Sixteen thousand people in the country – equating to roughly one in six local residents – are said to have a disability. 

Disabilities can include everything from requiring a wheelchair to learning difficulties, or even something as simple as wearing prescription glasses, says Joshuanette Francis, founder of advocacy group Good Humans 268.

Francis told Observer however that the figures attained from the government’s Statistics Department do not shed enough light on precisely who is included in the breakdown.

She explained, “The data that they provided doesn’t break down by age; it only gives gender.”

Francis believes a more comprehensive picture would enable groups such as hers to reach more of those in need of assistance.

Good Humans 268 is a non-profit organisation dedicated to helping people with disabilities in Antigua and Barbuda, among other things.

“Disability is a spectrum. Someone who wears prescription glasses is classified as disabled. Your glasses become the tool that allows you to see, like a wheelchair becomes a tool that gets you to move around,” Francis explained.

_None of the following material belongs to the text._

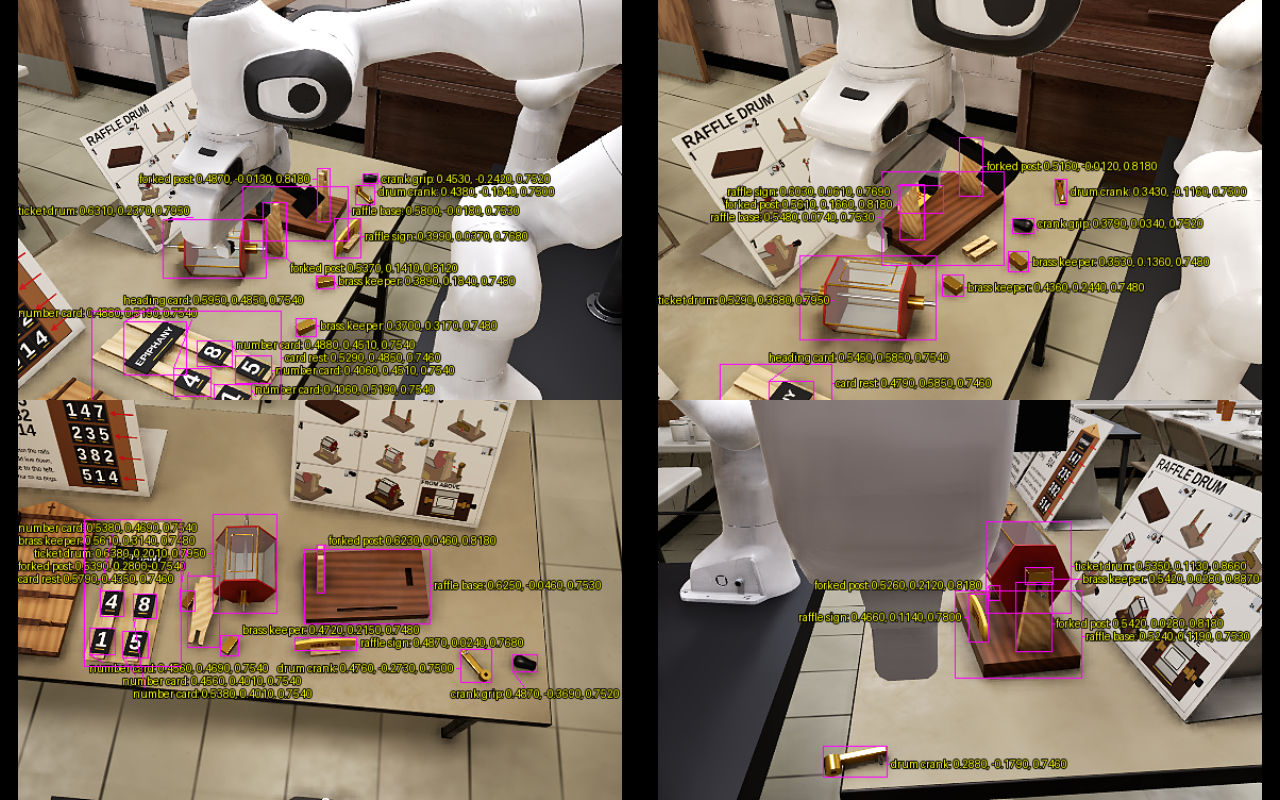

“I am hoping to go to the Statistics Department to ask that future surveys are broken down into gender, age and type of disability because that type of data is what we need to truly invoke change.”

She continued, “I am hoping that when we get the data, we are able to use it from a place of facts. How many children in this country are using a wheelchair? How many are deaf and blind? What are we doing to ensure that they can get golden opportunities, like having homes, jobs, cars, savings?”

Additionally, Francis commented on the fact that the Disabilities and Equal Opportunities Rights Tribunal isn’t currently active.

The tribunal was established to review claims regarding any violations to the rights of a person with a disability in areas such as employment, housing, and education.

Francis is all too aware of how having a disability can impact one’s job.

“The tribunal needs to be up. Cases like mine need to be heard. We need to have a body of people who care about individuals with disabilities,” she said.

“Ironically, I was fired because I have arthritis. It’s predicted that by 40 the cartilage in my knees will be completely gone. I will not be able to work. I lost my mortgage, got depressed and deleted myself from social media. I cried myself to sleep for days. Then I learned that the disability tribunal is not up and running. The fight now with my previous employers is a battle,” she said.

Francis told Observer her personal journey had been the inspiration to setting up Good Humans 268.

“I want to leave this planet knowing I have done something positive,” she said.

“We’re not going to wait on the government, corporate Antigua, or all the money that’s out there in grants. We are going to do our little part to ensure that we are at a place where disability is a normal conversation.

“We’re doing things for people on the lower spectrum of society, at the bottom of the poverty scale, to help them.”